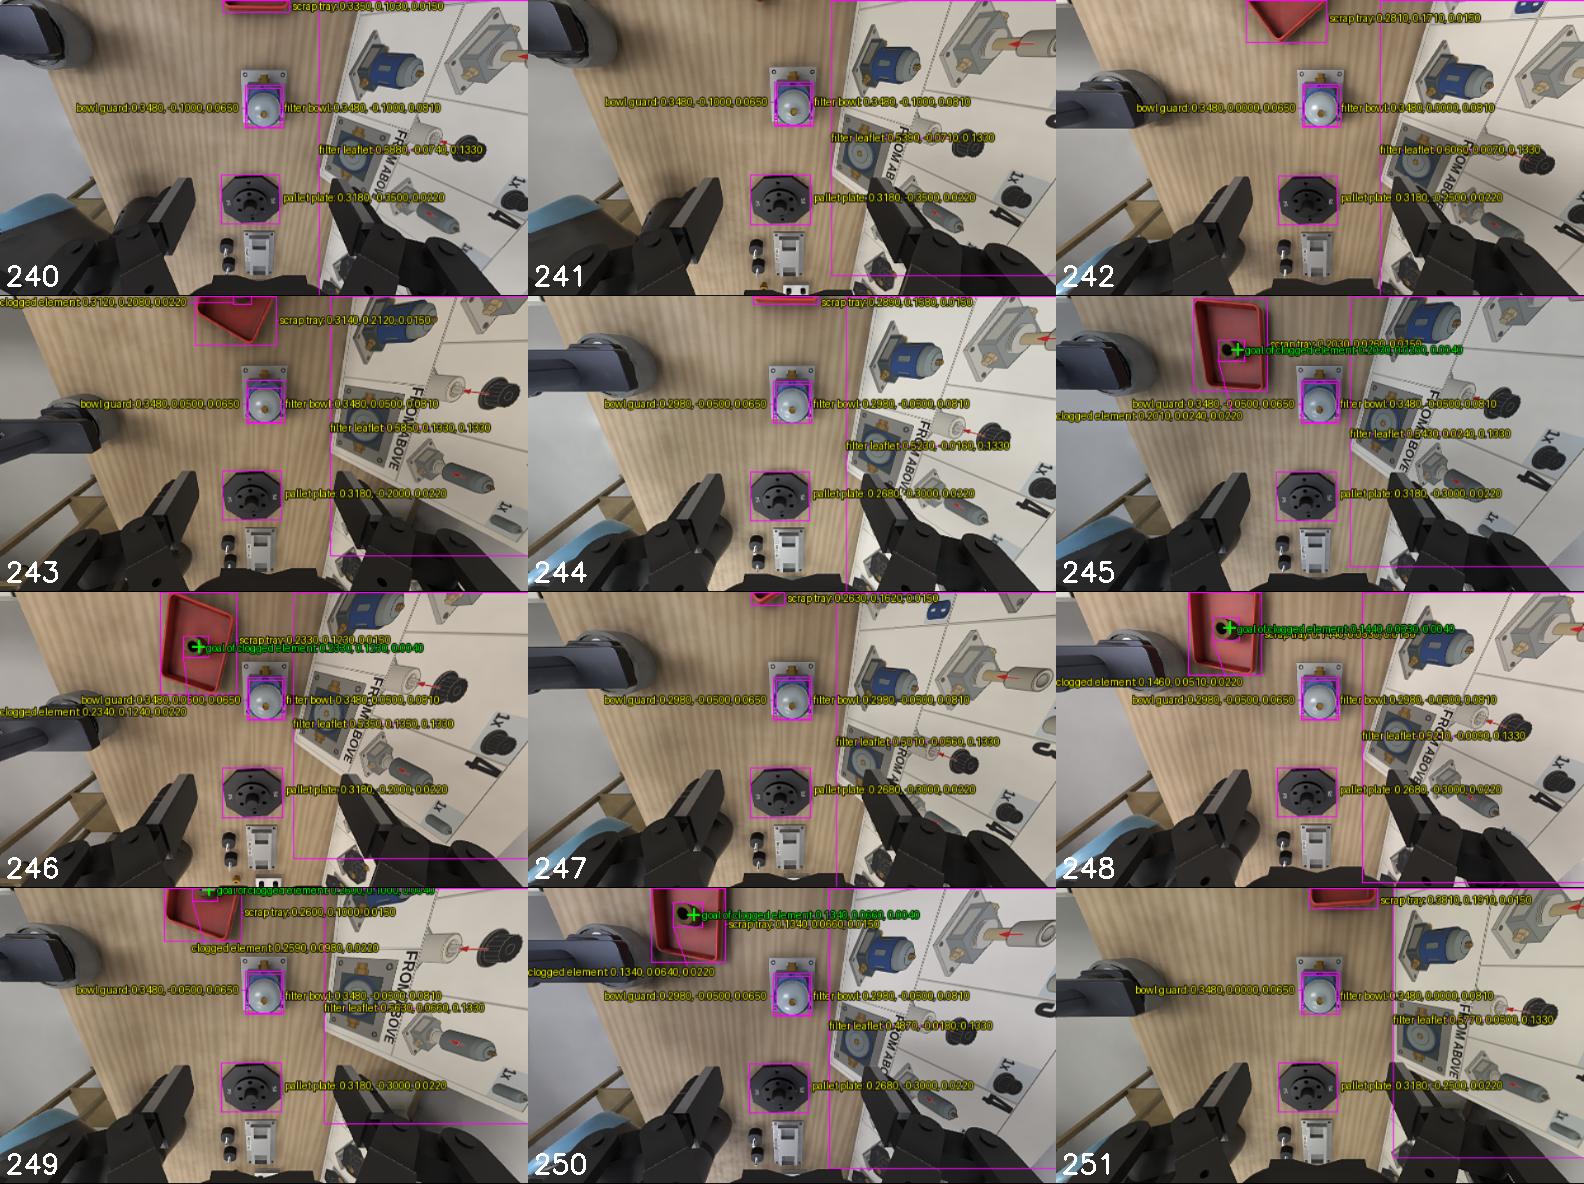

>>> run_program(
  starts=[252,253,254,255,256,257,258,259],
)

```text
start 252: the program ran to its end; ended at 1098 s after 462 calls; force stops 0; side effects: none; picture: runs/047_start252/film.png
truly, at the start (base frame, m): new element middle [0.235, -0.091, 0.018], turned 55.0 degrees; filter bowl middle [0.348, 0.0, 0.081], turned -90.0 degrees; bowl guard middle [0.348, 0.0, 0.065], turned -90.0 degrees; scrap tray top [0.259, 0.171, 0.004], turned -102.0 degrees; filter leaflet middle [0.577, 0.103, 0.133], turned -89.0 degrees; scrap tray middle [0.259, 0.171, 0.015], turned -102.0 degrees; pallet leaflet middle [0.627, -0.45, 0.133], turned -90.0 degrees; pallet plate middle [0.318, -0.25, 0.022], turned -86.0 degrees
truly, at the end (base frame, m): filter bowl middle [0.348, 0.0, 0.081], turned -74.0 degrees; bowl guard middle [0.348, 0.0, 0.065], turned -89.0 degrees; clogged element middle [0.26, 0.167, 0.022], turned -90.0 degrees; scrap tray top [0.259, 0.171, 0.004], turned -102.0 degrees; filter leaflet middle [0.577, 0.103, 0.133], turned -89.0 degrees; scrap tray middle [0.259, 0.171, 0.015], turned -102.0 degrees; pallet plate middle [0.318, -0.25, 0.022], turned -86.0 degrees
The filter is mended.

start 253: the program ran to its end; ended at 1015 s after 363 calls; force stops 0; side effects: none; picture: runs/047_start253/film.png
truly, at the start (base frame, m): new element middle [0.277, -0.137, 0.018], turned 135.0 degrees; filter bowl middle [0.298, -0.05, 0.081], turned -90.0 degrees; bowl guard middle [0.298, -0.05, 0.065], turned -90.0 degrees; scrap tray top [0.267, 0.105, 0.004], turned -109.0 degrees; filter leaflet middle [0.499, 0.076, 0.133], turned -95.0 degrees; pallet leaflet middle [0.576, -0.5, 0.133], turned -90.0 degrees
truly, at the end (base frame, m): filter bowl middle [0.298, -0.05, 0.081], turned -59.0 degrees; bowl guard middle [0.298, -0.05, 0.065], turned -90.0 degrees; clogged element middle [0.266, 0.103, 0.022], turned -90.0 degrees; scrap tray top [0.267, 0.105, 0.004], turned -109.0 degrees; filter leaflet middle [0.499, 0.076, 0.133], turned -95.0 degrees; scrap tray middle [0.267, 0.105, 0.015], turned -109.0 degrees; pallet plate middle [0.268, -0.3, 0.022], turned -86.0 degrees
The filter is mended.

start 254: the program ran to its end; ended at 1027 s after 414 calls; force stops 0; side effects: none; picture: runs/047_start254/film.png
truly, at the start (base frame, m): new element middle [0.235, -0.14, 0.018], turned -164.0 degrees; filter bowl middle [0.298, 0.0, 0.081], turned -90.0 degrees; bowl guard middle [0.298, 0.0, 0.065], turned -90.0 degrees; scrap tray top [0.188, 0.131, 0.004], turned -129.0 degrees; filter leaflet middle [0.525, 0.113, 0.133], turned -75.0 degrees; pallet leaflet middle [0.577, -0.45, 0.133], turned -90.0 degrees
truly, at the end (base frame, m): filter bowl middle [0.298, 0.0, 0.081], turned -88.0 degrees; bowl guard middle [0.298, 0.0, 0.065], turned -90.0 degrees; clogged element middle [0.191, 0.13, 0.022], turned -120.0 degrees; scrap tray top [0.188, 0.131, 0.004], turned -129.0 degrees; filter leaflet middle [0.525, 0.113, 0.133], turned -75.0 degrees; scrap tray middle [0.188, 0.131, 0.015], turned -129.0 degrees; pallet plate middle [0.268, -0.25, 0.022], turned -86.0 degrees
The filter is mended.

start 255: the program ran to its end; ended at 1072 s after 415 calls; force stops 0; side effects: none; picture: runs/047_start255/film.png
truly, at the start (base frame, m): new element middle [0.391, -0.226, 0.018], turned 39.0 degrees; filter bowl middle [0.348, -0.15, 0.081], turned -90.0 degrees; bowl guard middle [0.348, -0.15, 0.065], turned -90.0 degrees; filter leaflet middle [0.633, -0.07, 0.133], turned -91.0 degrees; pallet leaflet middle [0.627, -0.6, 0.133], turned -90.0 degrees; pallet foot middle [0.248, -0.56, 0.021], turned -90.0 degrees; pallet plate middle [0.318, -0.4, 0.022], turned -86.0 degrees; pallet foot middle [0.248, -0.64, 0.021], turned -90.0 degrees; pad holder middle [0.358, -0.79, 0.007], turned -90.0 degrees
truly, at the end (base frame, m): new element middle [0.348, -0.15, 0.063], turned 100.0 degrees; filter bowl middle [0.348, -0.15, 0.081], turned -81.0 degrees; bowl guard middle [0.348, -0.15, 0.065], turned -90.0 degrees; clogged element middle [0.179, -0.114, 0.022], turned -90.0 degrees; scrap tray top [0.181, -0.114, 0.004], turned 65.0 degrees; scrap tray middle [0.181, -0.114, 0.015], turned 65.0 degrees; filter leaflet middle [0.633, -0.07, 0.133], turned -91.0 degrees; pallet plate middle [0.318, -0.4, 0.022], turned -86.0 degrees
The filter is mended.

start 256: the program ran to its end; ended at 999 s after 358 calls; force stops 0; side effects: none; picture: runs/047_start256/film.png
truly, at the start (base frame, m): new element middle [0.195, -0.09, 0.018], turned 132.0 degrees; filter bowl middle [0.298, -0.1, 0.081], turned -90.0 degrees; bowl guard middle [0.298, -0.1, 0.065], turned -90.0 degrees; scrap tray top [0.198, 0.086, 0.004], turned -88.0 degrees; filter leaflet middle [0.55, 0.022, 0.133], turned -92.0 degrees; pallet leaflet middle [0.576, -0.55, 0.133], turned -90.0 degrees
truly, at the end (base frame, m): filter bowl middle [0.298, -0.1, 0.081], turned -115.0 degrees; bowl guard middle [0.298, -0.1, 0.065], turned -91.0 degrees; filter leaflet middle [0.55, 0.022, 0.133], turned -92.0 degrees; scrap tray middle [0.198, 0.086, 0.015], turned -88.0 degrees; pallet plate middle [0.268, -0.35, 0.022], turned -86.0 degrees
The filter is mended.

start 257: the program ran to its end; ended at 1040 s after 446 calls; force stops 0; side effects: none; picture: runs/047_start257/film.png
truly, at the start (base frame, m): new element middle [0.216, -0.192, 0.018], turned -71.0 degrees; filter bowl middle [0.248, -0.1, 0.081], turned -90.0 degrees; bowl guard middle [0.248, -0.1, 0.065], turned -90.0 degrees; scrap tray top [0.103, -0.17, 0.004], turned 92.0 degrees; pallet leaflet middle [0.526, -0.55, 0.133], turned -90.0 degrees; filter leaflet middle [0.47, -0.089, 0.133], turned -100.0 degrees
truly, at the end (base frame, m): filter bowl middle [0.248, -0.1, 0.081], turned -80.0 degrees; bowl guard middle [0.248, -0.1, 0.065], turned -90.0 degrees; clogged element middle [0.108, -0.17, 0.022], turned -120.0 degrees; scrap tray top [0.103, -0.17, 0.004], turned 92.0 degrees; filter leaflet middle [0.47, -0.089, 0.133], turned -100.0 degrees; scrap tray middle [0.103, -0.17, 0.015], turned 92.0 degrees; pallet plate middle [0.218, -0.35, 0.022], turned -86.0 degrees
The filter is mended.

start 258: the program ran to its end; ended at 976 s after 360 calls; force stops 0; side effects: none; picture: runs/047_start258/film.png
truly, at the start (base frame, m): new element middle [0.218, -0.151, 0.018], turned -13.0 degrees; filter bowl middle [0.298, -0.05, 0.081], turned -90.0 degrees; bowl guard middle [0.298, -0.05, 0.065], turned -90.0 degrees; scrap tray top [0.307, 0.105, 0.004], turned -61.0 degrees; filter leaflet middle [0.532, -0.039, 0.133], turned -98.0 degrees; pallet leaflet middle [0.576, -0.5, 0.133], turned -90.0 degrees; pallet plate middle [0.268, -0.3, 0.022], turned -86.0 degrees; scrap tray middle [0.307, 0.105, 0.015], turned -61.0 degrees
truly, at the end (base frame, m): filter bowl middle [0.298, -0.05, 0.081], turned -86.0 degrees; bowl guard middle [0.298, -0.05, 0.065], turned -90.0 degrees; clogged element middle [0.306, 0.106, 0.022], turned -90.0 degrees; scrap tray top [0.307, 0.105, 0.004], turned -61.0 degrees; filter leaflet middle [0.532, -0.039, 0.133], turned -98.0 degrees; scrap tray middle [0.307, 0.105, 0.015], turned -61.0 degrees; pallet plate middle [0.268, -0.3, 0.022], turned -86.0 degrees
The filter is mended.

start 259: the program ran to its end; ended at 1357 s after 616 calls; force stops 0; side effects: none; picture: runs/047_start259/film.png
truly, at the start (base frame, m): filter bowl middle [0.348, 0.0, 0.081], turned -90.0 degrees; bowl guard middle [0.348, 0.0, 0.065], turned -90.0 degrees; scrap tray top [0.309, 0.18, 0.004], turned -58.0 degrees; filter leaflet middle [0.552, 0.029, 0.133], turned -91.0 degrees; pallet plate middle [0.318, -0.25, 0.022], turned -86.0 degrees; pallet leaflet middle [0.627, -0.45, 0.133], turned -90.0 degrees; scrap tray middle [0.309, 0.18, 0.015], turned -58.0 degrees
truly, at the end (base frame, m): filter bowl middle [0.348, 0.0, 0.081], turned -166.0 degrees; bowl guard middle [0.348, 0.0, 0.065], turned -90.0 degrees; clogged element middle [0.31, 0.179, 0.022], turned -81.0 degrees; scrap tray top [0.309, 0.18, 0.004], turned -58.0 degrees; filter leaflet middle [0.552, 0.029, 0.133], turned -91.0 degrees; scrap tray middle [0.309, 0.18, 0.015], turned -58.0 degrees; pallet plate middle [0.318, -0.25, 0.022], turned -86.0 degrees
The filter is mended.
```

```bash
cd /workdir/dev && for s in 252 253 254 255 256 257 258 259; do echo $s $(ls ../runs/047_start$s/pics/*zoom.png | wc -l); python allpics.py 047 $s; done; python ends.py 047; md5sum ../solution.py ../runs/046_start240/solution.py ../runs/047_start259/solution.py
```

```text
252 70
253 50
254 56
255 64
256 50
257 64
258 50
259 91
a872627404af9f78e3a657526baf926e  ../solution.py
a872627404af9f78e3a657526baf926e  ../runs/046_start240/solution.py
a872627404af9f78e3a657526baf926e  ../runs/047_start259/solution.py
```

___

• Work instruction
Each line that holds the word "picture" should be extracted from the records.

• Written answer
start 252: the program ran to its end; ended at 1098 s after 462 calls; force stops 0; side effects: none; picture: runs/047_start252/film.png
start 253: the program ran to its end; ended at 1015 s after 363 calls; force stops 0; side effects: none; picture: runs/047_start253/film.png
start 254: the program ran to its end; ended at 1027 s after 414 calls; force stops 0; side effects: none; picture: runs/047_start254/film.png
start 255: the program ran to its end; ended at 1072 s after 415 calls; force stops 0; side effects: none; picture: runs/047_start255/film.png
start 256: the program ran to its end; ended at 999 s after 358 calls; force stops 0; side effects: none; picture: runs/047_start256/film.png
start 257: the program ran to its end; ended at 1040 s after 446 calls; force stops 0; side effects: none; picture: runs/047_start257/film.png
start 258: the program ran to its end; ended at 976 s after 360 calls; force stops 0; side effects: none; picture: runs/047_start258/film.png
start 259: the program ran to its end; ended at 1357 s after 616 calls; force stops 0; side effects: none; picture: runs/047_start259/film.png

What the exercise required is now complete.